This book covers a broad spectrum of topics related to GMOs and allied new gene-based technologies, biodiversity, and ecosystem processes, bringing together the contributions of researchers and regulators from around the world. The aim is to offer a clear view of the benefits and effects of genetically modified crops, insects, and other animals on the soil microbiome and ecological processes. Contributors examine issues related to the development of risk assessment procedures and regulations designed to maximize benefits while minimizing risks.
Beyond the scientific challenges of GMOs, the book explores the broad and contentious terrain of ethical considerations. The contributors discuss such questions as the unintended, possibly unforeseen, consequences of releasing GMOs into ecosystems, and the likelihood that the full effects of GMOs could take years, even decades, of close monitoring to become evident. The importance of developing a precautionary approach is stressed.
The final chapter describes the critical issues of governance and regulation of new and emerging gene-based technologies, as nations grapple with the consequences of adopting the Cartagena Protocol on Biosafety (CPB). GMOs: Implications for Biodiversity Conservation and Ecological Processes includes an extensive Annex which outlines legal perspectives on the state of GMO governance around the world, with more than 20 examples from nations in Africa, South and Central America, Asia, Australasia, and Europe.
2. Brief Overview and History of Biotechnology; GMOs, Biodiversity, and Ecosystem Functioning
3. Impact of GMOs on Environment and Ecology
4. GMOs: Impact on Genetic Diversity, Gene Flow, and Evolutionary Challenges
5. GM Crops and Agricultural Biodiversity; Impact on Agro-Ecosystem and Farmland Biodiversity
7. Biodiversity and Non-Target Effects of Transgenic Plants; GM Crops and Insect, Honeybee, Butterflies Biodiversity
8. GM Crops and Microbial Biodiversity; Impact on Arbuscular Mycorrhizal Fungi
9. GM Animals: Impact on Biodiversity, Ecosystem, and Bioethical Analysis
10. Genetically Engineered Fish: Impact on Biodiversity, Environment, and Aquaculture
11. Genetically Engineered Insects: Ecological Effect and Disease Control
12. Genetically Modified Microbes: Impact on Ecology, Biodiversity, and Ecosystem Functioning
13. Gene Editing Technology: Impact on Environment, Ecology, and Biodiversity
14. Engineered Gene Drives: Ecological, Environmental, and Social Impacts
15. Emerging Technologies and Application and Genetic Engineering for Biological Conservation, and Species Rescue from Extinction
Anurag Chaurasia, a biotechnologist working with the Indian Council of Agricultural Research (ICAR) Government of India, is a pioneer worker on transgenics/GMOs in the country. He has served as faculty 'Molecular biology and biotechnology' at NRC on Plant Biotechnology, IARI, PUSA, New Delhi, and has established the National Bureau on Agriculturally Important Microorganisms (NBAIM) at Mau, Uttar Pradesh. His opinion articles in Nature journal have been accepted by the government in formulating the GM and New Education Policy of the nation. He has been serving on the board of many reputed journals.
David L. Hawksworth is a former President of the International Union of Biological Sciences (IUBS), an Honorary President of the International Mycological Association (IMA), the last Director of the International Mycological Institute, and was subsequently employed as a research professor in the Universidad Complutense de Madrid.

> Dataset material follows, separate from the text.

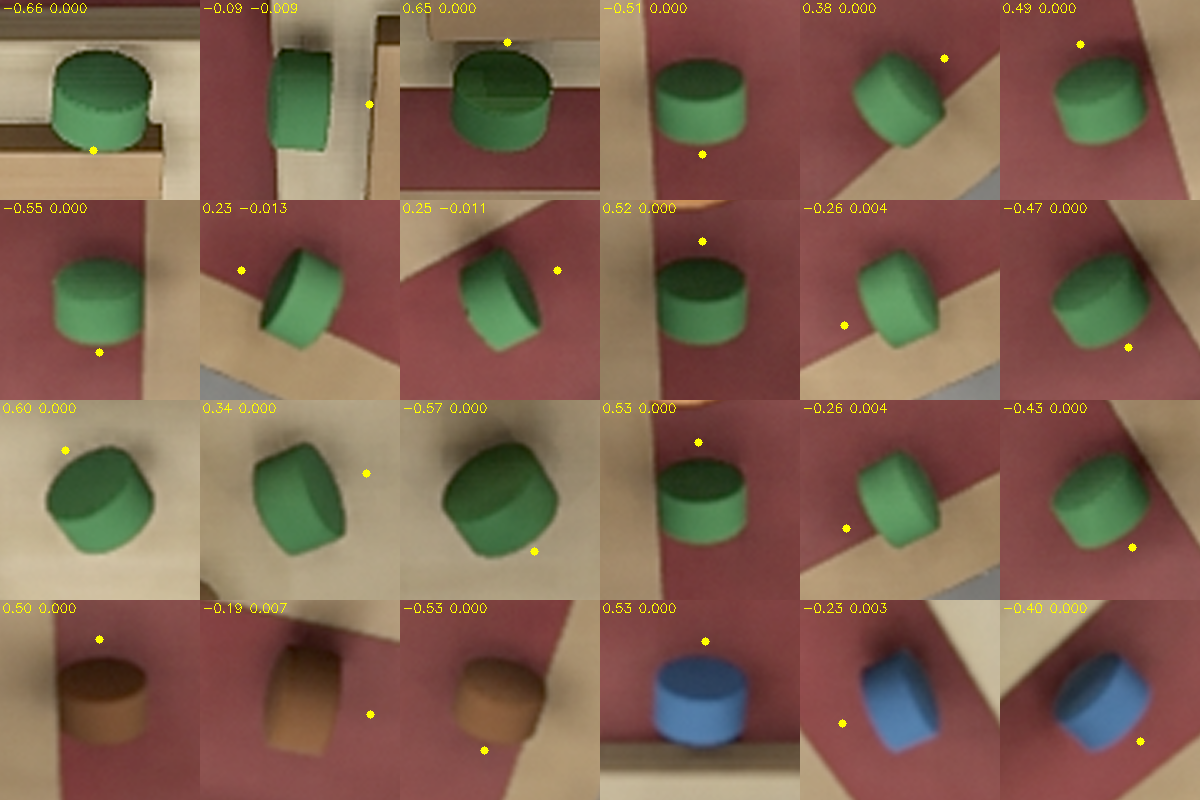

Primarily a mycologist, but with wide wide-ranging interests in the environment and the natural world, he was involved in the production of sections of the Global Biodiversity Assessment (UNEP 1995), served on working groups of the Scientific Committee on Problems of the Environment (SCOPE), involved in discussions of the risks posed by GMOs in the late 1990s, and has been Editor-in-Chief of Biodiversity and Conservation since 2006. He has authored, edited or co-edited over 50 books, including Advancing Agricultural Production in Africa and Microbial Diversity and Ecosystem Function and served as one of the editors of six editions of the International Code of Nomenclature of Algae, Fungi, and Plants. In 1996 he was appointed Commander of the British Empire (CBE) by HM Queen Elizabeth II for services to science. He lives in Surrey with his wife Patricia Wiltshire, a leading forensic scientist, and both are involved in local politics as independent District Councillors. Currently, he is an Honorary Research Associate at the Royal Botanic Gardens Kew and a Scientific Associate at the Natural History Museum London.
Manoela Pessoa de Miranda has worked at the Secretariat of the United Nations Convention on Biological Diversity for eleven years, initially as a risk assessment and risk management specialist and later as the Head of the Biosafety Unit. Among her responsibilities under the Convention, she facilitated a number of technical and intergovernmental science-policy dialogues and negotiations on issues such as synthetic biology and environmental risk assessment of genetically modified organisms. She is has a PhD in molecular biology and a Master degree in agriculture.